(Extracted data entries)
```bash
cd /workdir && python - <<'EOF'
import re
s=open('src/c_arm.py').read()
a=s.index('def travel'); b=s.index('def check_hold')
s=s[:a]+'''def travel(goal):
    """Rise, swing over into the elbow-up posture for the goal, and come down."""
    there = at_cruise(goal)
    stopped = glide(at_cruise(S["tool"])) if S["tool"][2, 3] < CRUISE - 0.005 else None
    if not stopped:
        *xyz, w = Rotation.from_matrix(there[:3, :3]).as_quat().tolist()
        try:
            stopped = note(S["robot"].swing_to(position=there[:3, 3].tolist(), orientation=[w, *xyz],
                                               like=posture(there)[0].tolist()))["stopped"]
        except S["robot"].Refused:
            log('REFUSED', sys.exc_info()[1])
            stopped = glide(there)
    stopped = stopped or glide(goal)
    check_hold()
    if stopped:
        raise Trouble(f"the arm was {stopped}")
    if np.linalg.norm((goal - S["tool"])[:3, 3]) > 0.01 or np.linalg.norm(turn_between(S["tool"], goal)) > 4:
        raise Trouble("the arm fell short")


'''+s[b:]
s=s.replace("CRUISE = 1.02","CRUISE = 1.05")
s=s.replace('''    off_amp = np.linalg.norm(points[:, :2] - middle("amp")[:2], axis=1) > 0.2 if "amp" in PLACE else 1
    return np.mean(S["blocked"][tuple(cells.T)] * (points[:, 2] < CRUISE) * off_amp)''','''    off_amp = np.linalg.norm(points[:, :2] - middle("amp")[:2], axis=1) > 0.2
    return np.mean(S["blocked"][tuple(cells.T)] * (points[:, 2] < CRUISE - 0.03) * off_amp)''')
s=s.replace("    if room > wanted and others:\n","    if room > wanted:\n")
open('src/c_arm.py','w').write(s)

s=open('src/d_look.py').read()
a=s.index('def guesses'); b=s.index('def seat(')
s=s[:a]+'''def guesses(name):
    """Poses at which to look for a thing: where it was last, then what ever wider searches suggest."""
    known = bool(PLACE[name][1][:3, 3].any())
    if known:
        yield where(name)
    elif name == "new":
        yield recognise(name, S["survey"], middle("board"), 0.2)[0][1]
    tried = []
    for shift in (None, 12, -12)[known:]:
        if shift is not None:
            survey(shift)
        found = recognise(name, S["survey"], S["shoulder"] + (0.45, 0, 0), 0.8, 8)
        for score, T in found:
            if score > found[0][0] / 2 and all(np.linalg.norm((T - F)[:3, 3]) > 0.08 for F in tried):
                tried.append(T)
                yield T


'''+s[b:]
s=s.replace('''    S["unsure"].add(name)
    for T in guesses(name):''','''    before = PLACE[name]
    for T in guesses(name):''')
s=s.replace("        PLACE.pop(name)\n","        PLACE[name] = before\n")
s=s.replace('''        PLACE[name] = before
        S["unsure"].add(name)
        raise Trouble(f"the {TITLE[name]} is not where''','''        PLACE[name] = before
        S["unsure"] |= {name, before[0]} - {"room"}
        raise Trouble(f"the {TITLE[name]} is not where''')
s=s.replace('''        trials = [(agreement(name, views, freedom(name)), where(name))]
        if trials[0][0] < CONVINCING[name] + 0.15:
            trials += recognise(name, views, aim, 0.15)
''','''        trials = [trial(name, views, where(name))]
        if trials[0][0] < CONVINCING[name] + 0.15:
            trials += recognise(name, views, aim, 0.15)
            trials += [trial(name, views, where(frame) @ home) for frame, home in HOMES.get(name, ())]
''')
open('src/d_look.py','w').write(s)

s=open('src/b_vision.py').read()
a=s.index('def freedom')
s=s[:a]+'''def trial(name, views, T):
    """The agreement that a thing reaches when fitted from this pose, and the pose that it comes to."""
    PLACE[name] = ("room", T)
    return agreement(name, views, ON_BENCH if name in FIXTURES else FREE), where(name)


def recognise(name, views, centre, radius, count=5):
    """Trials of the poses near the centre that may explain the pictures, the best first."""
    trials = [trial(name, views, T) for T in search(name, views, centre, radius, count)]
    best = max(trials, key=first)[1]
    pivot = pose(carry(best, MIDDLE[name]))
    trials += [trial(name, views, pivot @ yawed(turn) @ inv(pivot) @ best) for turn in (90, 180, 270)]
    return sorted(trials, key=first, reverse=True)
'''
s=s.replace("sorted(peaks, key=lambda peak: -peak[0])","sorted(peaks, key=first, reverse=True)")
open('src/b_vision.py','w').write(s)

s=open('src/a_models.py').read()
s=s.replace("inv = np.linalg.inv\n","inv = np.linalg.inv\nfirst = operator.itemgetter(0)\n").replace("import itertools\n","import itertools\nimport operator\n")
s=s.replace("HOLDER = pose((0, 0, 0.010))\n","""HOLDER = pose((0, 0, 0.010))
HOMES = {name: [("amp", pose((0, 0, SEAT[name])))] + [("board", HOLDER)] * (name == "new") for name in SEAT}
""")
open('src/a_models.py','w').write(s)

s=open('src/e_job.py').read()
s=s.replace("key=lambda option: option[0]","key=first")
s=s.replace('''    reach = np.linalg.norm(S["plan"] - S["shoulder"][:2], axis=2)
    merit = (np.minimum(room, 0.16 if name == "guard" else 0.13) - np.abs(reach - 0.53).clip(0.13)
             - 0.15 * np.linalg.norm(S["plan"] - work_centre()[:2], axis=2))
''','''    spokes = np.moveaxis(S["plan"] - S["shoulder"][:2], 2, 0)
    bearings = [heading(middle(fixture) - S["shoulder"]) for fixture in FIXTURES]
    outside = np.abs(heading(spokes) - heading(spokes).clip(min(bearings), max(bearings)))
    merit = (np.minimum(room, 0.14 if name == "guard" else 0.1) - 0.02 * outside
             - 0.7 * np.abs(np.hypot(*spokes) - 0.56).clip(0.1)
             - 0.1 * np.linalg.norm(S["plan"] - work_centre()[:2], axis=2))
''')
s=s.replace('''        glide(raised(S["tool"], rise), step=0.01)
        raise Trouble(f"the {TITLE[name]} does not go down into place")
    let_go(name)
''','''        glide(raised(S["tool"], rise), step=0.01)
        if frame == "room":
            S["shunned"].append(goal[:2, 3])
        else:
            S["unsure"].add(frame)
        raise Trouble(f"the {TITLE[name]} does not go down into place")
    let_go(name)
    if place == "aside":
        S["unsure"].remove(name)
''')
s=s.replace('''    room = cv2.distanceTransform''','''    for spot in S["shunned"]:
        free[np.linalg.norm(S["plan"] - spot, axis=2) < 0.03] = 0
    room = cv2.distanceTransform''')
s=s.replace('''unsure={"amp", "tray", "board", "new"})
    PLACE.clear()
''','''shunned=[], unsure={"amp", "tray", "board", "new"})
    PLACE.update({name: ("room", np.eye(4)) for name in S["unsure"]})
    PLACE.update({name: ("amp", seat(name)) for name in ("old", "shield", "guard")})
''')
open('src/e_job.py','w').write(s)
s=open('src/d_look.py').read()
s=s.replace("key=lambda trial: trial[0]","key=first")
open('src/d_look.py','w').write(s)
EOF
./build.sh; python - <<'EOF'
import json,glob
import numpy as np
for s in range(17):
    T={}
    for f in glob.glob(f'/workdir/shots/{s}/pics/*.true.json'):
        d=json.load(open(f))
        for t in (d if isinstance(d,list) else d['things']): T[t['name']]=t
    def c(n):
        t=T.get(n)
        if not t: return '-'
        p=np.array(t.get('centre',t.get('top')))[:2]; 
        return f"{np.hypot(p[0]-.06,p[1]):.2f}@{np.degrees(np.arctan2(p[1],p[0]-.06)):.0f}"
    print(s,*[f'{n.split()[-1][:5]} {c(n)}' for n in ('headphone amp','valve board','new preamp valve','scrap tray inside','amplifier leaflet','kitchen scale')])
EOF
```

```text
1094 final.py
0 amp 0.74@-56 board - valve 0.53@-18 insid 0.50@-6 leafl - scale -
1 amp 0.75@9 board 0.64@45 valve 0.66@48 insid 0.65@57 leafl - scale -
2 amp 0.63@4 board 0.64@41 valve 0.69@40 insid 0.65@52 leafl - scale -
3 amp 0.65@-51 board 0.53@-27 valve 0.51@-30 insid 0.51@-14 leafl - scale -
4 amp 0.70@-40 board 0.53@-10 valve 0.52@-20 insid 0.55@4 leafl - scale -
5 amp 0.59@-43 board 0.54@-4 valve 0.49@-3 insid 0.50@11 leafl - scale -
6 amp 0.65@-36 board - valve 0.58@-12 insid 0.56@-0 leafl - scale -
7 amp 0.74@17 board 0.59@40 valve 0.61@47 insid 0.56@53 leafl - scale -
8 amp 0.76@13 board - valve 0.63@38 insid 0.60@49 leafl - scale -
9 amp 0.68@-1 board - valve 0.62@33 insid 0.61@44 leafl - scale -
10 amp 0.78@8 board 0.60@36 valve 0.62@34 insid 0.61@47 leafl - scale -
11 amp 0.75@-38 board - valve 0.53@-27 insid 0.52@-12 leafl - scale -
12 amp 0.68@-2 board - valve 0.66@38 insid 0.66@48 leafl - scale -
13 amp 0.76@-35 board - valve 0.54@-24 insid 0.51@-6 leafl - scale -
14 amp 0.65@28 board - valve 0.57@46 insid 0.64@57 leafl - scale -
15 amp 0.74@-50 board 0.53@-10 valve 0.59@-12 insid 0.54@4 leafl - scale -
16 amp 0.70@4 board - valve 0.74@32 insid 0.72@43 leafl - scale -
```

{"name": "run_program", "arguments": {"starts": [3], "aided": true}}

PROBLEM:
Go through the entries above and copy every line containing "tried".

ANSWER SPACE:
    tried = []
            if score > found[0][0] / 2 and all(np.linalg.norm((T - F)[:3, 3]) > 0.08 for F in tried):
                tried.append(T)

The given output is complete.